Like Chief Executive Donald Tsang, I decided not to vote in yesterday’s by-election/de facto referendum in view of its unique nature – specifically that it was being held on exactly the same day that I was due, with a little effort, to attain Genius Pixie level in the addictive pastime known as Flood It. To the surprise of no-one, 83% of Hong Kong’s voters stayed away from the polls. For every person who abstained on principle, like Sir Bow-Tie, many more stayed away because they couldn’t see the point in turning up for a one-horse race.
More than a few also resented the fact that, in each constituency, the ‘horse’ concerned had been solely responsible for holding the race, leaving the whole event looking like an exercise in self-indulgence. This was not just because Beijing pulled the plug on a contest by ordering its supporters not to run. It was also the fault of the pro-democrats taking part for their insistence on framing the non-clash in their usual rarified, abstract and idealistic rhetoric.
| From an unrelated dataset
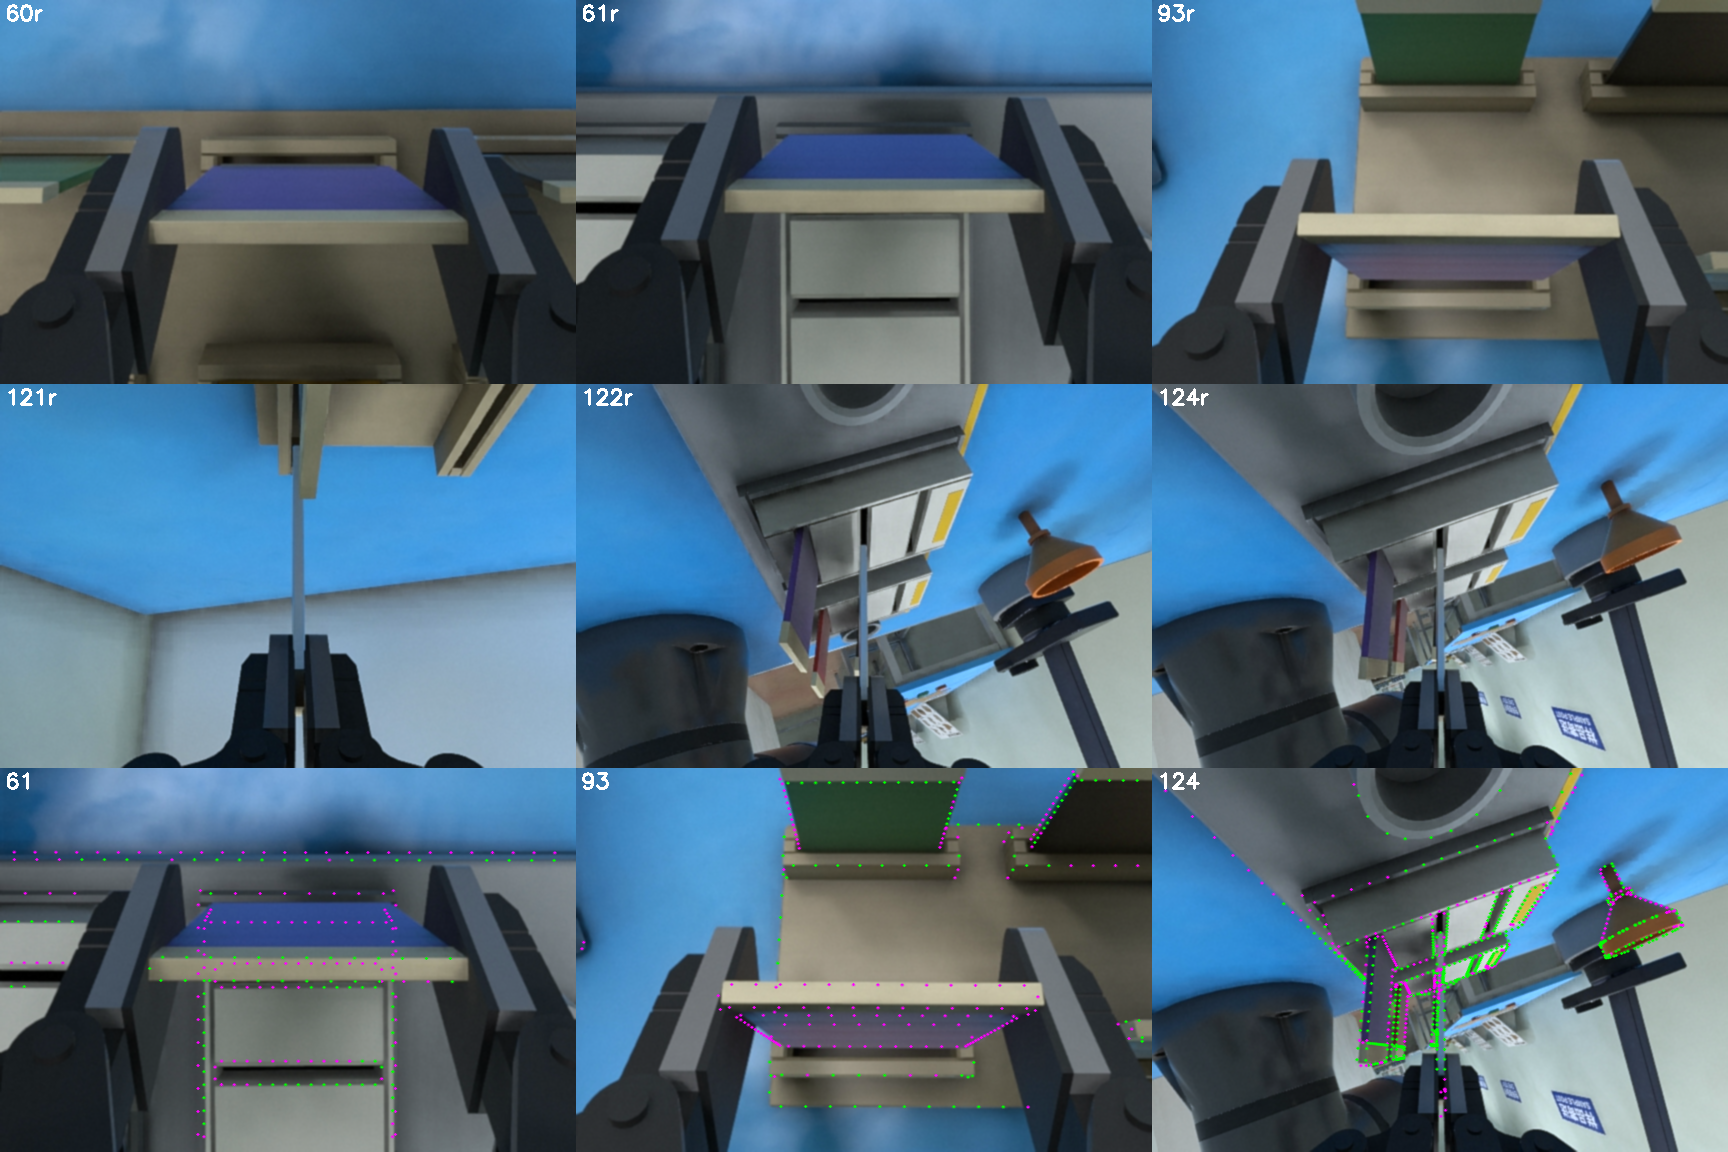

For example, the pro-democrats urged us to cast our ballot to somehow pressure Hong Kong/PRC officials to define what they mean by ‘universal suffrage’. This is begging the question; Beijing cannot and will not offer a definition because to do so would implicitly accept the right of the people to peacefully change their government if they choose. It won’t happen. So long as China is under the rule of a Communist or any other one-party system, any election in Hong Kong must and will be rigged. Asking Beijing to describe how it will not rig our elections is cretinous.
As, sadly, is the pro-democrats’ whole strategy of demanding that a dream be turned into a reality, complete with timetable and legally watertight fine print. Far better to start with the reality and try to turn it into something better and attainable.
Hong Kong is currently run by a little group of out-of-depth bureaucrats who allow a cabal of tycoons to rip off consumers and hog opportunities and private and public wealth. If the government’s political reform package for 2012 is passed, we end up with exactly the same system. This should be the loudly and clearly and frequently proclaimed reason why the pro-democrats will vote to veto the package. It could be a spicy message, complete with names of officials, developer buddies and wasteful projects, and vivid examples of the harm done to ordinary people’s lives through the bad housing, schools and hospitals that result. The pro-democrats have parliamentary privilege, right? Use it.
But no: they are too absorbed in their noble fight for pure righteousness in the form of democracy in our small patch of totalitarian state. Their arguments are impeccably logical but irrelevant; the enemy they think they are struggling against is barely aware they exist. As yesterday showed, they perceive both success and (even better) a dash of martyrdom where the rest of us see a time-waster intruding into the important things in life, like making Genius Pixie. You have to wonder whose side they are really on.